By Francisco Renick, M.D.
photos by adam dietrich

Rice is an essential part of Costa Rica's diet. There are few staple foods with which Costa Ricans have such a close relationship. Just take a look at any Tico family's everyday menu: gallo pinto for breakfast, a casado (with rice, of course!) for lunch and arroz con pollo (chicken and rice) for dinner.

According to the Corporación Arrocera Nacional (CONARROZ- National Rice Corporation) during 2009-2010 the per capita rice consumption among Costa Ricans was 50.98 kg. Clearly anything related to rice will have a direct impact on Costa Rican's daily habits and diet.

Global annual rice production and consumption is about 430 million metric tons. With these figures, it's no wonder that various researchers have set out to discover the effects of this staple food on consumer's health.

In mid-March 2012, a group of researchers at Harvard School of Public Health published in the British Medical Journal the results of a review of four studies conducted over 22 years that are ongoing. They found a direct link between regular consumption of white rice and a 10% increased risk of type 2 diabetes.

The studies included 352,384 healthy individuals from several countries with different rice consumption trends (China, Japan, the United States and Australia). At the beginning of the study, none of these people had the disease. However, by the end of the follow-up period 13,284 individuals had developed type 2 diabetes.

Researchers also came across an unexpected finding: the risk for diabetes associated with rice intake is higher among women than men. They also noted an important point: the increased risk is only associated with eating white rice. Therefore researchers suggest replacing it with brown rice, which is less processed and retains many of its benefits and nutrients, as well as being rich in fiber and magnesium.

However, health experts warn against overinterpreting these findings. Before implementing any large scale actions among the population, more studies should be conducted to accurately determine the mechanism by which white rice raises blood sugar levels.

For many, rice will continue being the perfect side dish for any meal! Its low price makes it affordable for most people and even in small quantities it has a significant energy content. It is also an important source of fiber (which aids with constipation), vitamins and minerals.

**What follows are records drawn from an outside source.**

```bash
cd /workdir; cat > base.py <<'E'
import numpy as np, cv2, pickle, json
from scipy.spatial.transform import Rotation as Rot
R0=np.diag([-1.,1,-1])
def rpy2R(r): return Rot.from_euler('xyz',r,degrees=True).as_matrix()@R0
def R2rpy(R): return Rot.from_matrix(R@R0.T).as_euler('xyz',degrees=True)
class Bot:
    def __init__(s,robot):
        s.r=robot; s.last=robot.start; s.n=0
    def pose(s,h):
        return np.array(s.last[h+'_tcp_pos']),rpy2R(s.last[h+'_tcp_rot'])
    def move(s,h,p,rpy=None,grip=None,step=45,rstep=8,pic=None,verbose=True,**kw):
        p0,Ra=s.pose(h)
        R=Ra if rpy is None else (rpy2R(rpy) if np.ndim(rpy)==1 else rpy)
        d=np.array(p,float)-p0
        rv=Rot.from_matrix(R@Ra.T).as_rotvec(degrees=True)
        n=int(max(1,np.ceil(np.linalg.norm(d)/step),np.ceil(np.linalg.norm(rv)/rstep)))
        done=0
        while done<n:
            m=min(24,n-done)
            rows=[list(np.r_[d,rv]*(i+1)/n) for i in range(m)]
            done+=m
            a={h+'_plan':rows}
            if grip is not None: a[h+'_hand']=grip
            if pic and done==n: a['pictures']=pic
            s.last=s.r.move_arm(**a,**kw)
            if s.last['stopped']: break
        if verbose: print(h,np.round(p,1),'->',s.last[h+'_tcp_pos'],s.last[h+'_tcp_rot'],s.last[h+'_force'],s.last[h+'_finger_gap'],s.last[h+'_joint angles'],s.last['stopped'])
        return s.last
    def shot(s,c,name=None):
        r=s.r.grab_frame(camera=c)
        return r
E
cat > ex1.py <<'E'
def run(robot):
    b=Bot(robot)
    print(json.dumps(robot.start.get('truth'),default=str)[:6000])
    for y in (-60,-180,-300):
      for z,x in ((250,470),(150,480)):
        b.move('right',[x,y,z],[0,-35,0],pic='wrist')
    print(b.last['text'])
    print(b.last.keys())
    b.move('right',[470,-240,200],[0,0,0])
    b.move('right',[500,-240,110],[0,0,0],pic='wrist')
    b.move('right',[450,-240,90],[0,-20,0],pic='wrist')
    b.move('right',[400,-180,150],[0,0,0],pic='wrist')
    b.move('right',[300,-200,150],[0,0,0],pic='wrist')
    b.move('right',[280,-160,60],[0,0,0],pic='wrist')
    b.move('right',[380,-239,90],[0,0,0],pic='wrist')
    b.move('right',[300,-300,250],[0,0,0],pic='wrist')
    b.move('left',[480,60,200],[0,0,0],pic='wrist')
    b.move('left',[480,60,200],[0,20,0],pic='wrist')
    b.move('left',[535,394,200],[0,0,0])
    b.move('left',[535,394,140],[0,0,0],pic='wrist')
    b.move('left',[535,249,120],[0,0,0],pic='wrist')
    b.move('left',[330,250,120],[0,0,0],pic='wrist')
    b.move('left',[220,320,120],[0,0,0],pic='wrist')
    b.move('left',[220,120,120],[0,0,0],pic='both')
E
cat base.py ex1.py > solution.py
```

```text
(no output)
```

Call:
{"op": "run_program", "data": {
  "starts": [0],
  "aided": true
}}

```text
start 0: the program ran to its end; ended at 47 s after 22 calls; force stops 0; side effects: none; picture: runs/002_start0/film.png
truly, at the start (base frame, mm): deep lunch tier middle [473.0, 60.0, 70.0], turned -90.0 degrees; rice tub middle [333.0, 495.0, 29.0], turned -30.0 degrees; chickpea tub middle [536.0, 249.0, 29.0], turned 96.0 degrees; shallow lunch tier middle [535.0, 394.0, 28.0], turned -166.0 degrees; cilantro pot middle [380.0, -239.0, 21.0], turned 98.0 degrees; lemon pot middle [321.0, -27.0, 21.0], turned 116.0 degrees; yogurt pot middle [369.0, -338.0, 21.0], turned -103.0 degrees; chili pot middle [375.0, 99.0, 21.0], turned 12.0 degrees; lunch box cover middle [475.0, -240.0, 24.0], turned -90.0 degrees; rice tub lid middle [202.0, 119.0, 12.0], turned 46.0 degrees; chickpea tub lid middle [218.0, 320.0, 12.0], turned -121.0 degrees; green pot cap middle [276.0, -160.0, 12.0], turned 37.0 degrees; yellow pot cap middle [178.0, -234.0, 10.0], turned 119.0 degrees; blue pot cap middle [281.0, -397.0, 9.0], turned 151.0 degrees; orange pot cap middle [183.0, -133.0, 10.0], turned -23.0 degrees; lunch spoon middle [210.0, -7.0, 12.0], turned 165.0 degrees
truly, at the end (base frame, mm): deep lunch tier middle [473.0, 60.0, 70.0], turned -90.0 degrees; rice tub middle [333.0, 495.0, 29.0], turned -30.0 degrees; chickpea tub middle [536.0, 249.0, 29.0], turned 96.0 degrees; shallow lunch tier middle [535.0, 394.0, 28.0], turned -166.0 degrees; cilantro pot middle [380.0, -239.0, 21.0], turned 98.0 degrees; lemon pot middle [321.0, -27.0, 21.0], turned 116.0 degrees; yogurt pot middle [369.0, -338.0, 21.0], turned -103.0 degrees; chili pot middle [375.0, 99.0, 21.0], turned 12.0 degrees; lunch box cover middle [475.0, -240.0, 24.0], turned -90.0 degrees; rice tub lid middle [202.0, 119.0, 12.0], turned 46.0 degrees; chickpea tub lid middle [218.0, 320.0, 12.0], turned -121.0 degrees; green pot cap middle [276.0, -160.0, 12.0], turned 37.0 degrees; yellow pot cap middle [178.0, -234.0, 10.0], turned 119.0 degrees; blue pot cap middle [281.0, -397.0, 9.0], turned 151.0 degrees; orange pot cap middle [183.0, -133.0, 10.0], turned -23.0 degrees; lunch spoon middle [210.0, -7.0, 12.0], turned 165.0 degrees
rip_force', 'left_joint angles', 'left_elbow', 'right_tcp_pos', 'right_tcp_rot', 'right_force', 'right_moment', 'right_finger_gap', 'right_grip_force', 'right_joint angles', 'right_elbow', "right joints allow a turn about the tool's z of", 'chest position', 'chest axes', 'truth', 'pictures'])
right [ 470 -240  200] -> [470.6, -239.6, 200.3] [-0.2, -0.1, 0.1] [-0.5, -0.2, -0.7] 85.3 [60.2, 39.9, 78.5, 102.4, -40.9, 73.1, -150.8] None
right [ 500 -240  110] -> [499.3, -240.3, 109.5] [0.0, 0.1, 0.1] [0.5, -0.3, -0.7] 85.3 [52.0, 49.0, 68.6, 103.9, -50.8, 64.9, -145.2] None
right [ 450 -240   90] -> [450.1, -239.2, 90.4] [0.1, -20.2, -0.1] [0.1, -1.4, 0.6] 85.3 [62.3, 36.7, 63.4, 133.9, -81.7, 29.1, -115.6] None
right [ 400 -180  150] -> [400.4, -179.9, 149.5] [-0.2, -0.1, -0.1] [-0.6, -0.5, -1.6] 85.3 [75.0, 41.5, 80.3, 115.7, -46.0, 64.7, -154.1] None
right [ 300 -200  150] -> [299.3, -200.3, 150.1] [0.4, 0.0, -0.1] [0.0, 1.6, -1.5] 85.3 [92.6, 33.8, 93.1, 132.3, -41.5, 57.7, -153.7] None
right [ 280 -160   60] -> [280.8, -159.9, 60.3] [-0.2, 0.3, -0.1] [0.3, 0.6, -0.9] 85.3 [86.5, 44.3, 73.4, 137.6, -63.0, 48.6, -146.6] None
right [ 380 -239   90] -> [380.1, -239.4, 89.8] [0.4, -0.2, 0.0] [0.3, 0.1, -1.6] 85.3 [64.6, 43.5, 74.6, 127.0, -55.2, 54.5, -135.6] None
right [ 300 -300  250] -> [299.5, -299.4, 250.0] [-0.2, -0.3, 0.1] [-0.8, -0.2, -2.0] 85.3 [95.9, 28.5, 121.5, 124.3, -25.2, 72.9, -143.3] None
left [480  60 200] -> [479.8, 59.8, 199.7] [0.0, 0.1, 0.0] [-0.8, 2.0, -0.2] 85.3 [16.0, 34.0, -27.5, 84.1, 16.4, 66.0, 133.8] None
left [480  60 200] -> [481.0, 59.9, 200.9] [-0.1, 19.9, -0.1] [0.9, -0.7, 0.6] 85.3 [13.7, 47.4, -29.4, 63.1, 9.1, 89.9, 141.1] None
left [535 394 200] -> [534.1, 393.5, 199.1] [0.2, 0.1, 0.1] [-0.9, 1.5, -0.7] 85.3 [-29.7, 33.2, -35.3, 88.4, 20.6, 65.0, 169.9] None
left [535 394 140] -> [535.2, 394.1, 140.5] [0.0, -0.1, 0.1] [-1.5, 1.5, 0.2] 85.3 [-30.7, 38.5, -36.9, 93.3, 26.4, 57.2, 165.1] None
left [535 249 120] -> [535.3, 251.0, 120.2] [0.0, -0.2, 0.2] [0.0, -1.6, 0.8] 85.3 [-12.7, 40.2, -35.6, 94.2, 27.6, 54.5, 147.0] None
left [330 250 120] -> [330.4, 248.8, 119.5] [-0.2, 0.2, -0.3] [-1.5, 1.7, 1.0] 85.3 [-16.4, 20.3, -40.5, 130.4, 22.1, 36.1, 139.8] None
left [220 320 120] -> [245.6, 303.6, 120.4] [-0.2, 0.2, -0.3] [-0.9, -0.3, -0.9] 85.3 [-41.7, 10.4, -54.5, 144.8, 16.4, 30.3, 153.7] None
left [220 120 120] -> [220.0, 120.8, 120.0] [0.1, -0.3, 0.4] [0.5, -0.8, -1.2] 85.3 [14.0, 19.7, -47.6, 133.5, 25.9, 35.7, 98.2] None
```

What is it? It is a disease in which there is an imbalance between sugar (glucose) that enters the body and the way in which it is processed or metabolized. Basically, the body does not know what do with so much sugar and gets sick. If the disease is not treated promptly through healthy lifestyle changes, drugs and/or exercise, it may cause great damage to the body, especially the heart, kidneys, eyes and nerves.

How is it diagnosed? Through a simple blood test while fasting that measures blood sugar (glucose) levels.

How does it develop? Diabetes is acquired by eating too much sugar and carbohydrates, which causes obesity. This can lead to high blood pressure. If a sedentary lifestyle is also present, the risk for type 2 diabetes is even greater.